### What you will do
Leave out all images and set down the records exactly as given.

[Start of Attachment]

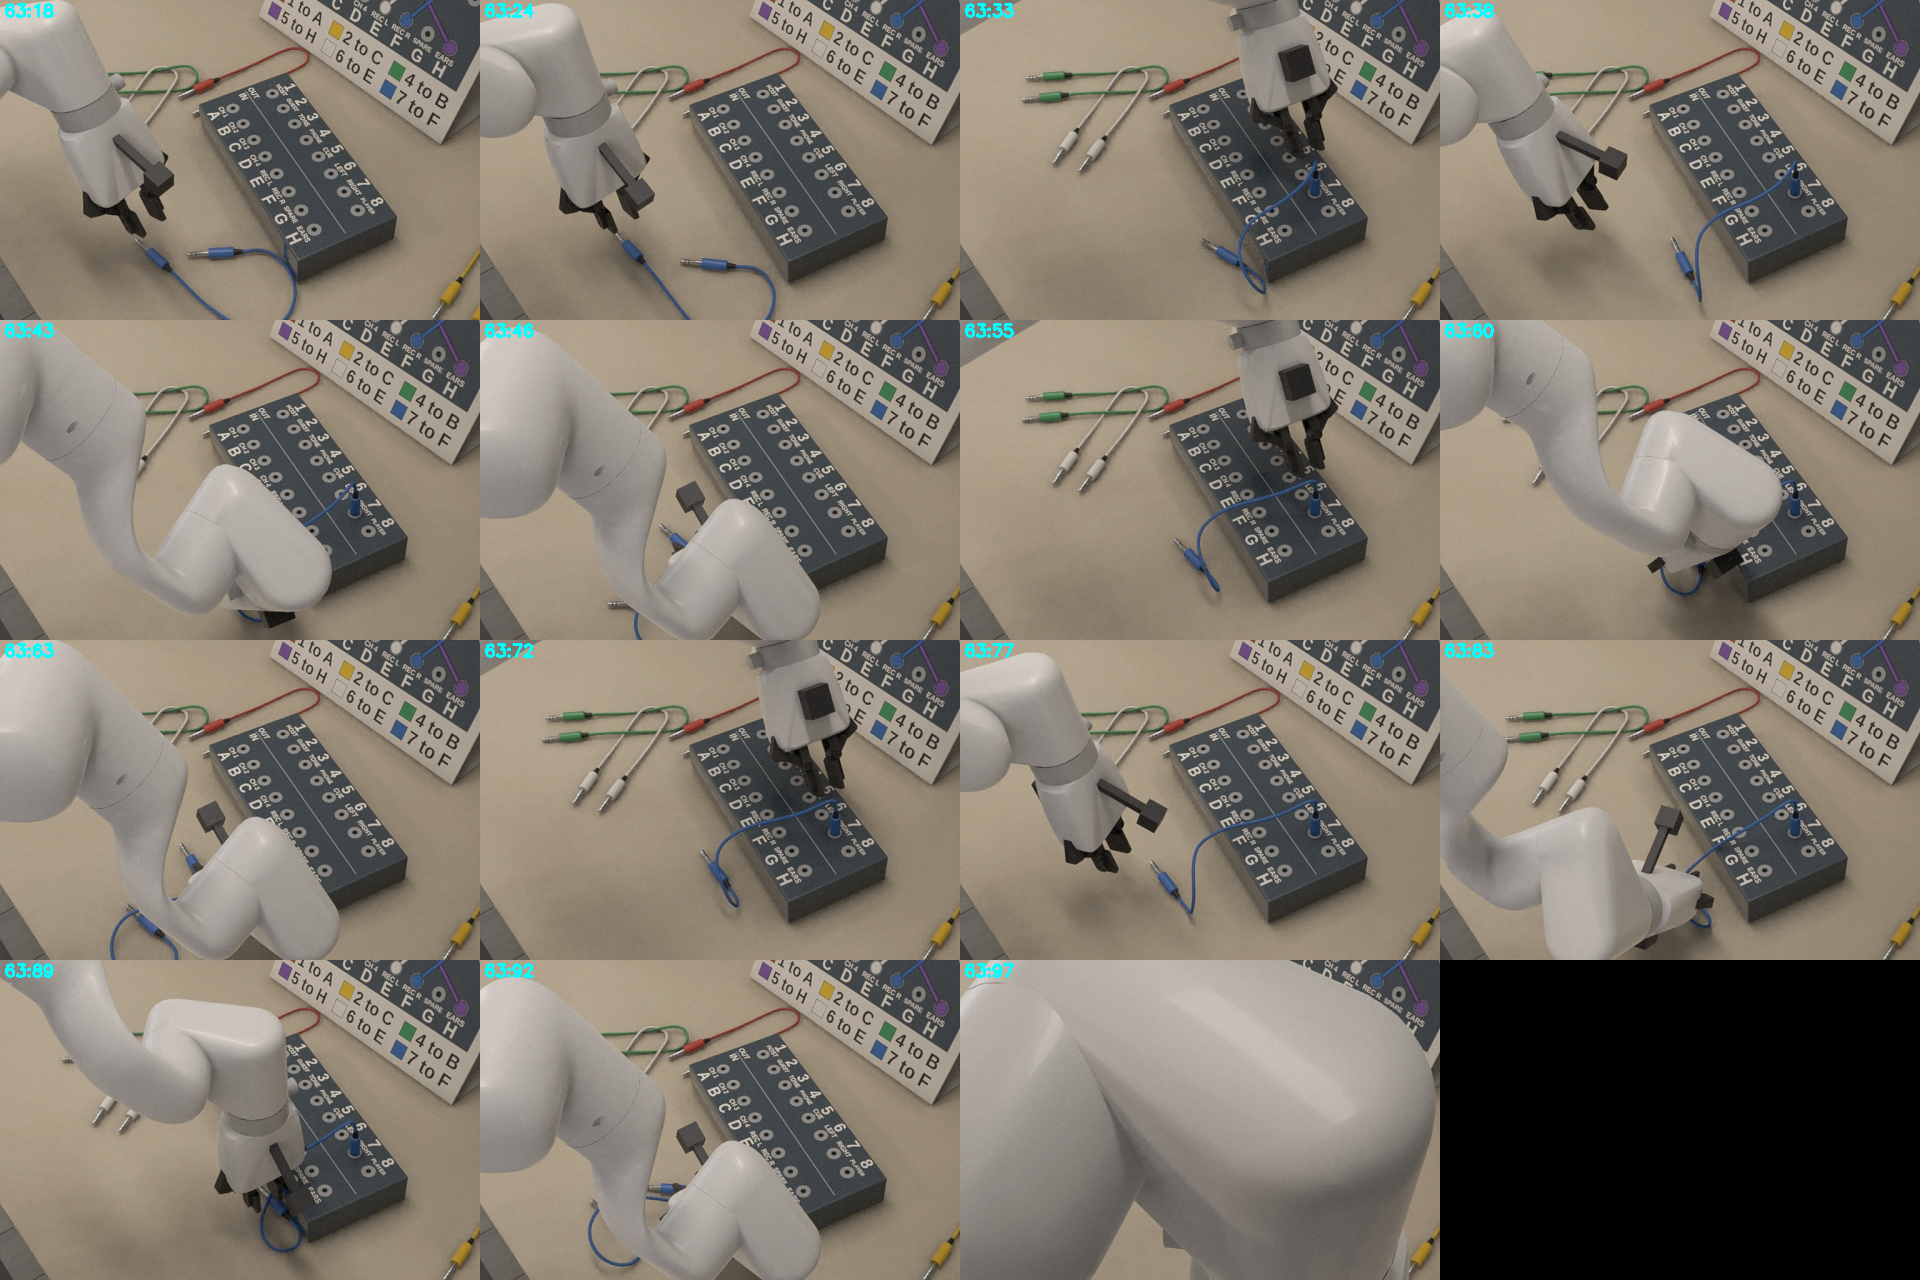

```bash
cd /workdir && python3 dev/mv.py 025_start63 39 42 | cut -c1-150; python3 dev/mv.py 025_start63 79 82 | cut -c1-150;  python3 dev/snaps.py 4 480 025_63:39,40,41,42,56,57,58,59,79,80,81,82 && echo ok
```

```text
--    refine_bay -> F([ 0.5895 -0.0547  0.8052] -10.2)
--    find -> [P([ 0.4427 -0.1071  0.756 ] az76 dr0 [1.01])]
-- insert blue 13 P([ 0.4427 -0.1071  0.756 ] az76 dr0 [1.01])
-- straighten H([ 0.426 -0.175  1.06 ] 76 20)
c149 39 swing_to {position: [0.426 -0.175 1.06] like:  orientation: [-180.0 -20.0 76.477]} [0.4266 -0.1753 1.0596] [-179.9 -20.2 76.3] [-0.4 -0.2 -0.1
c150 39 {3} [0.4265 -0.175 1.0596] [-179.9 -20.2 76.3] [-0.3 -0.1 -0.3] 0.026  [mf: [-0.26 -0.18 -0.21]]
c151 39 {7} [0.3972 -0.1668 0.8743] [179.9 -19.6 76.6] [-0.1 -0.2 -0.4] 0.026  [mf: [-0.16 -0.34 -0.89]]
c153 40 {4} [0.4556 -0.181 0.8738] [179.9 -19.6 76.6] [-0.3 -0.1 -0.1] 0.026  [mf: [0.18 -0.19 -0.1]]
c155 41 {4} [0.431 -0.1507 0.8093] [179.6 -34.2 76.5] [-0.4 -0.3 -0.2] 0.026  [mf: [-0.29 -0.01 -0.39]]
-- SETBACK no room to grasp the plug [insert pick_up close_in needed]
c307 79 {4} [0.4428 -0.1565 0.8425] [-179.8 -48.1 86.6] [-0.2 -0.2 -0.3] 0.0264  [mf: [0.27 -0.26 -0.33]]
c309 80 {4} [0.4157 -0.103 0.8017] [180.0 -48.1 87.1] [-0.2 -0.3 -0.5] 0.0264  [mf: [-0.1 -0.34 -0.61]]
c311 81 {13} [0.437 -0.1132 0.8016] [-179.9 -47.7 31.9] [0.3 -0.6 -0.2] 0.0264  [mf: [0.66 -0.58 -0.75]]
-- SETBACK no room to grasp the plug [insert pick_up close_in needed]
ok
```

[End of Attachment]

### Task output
```bash
cd /workdir && python3 dev/mv.py 025_start63 39 42 | cut -c1-150; python3 dev/mv.py 025_start63 79 82 | cut -c1-150;  python3 dev/snaps.py 4 480 025_63:39,40,41,42,56,57,58,59,79,80,81,82 && echo ok
```

```text
--    refine_bay -> F([ 0.5895 -0.0547  0.8052] -10.2)
--    find -> [P([ 0.4427 -0.1071  0.756 ] az76 dr0 [1.01])]
-- insert blue 13 P([ 0.4427 -0.1071  0.756 ] az76 dr0 [1.01])
-- straighten H([ 0.426 -0.175  1.06 ] 76 20)
c149 39 swing_to {position: [0.426 -0.175 1.06] like:  orientation: [-180.0 -20.0 76.477]} [0.4266 -0.1753 1.0596] [-179.9 -20.2 76.3] [-0.4 -0.2 -0.1
c150 39 {3} [0.4265 -0.175 1.0596] [-179.9 -20.2 76.3] [-0.3 -0.1 -0.3] 0.026  [mf: [-0.26 -0.18 -0.21]]
c151 39 {7} [0.3972 -0.1668 0.8743] [179.9 -19.6 76.6] [-0.1 -0.2 -0.4] 0.026  [mf: [-0.16 -0.34 -0.89]]
c153 40 {4} [0.4556 -0.181 0.8738] [179.9 -19.6 76.6] [-0.3 -0.1 -0.1] 0.026  [mf: [0.18 -0.19 -0.1]]
c155 41 {4} [0.431 -0.1507 0.8093] [179.6 -34.2 76.5] [-0.4 -0.3 -0.2] 0.026  [mf: [-0.29 -0.01 -0.39]]
-- SETBACK no room to grasp the plug [insert pick_up close_in needed]
c307 79 {4} [0.4428 -0.1565 0.8425] [-179.8 -48.1 86.6] [-0.2 -0.2 -0.3] 0.0264  [mf: [0.27 -0.26 -0.33]]
c309 80 {4} [0.4157 -0.103 0.8017] [180.0 -48.1 87.1] [-0.2 -0.3 -0.5] 0.0264  [mf: [-0.1 -0.34 -0.61]]
c311 81 {13} [0.437 -0.1132 0.8016] [-179.9 -47.7 31.9] [0.3 -0.6 -0.2] 0.0264  [mf: [0.66 -0.58 -0.75]]
-- SETBACK no room to grasp the plug [insert pick_up close_in needed]
ok
```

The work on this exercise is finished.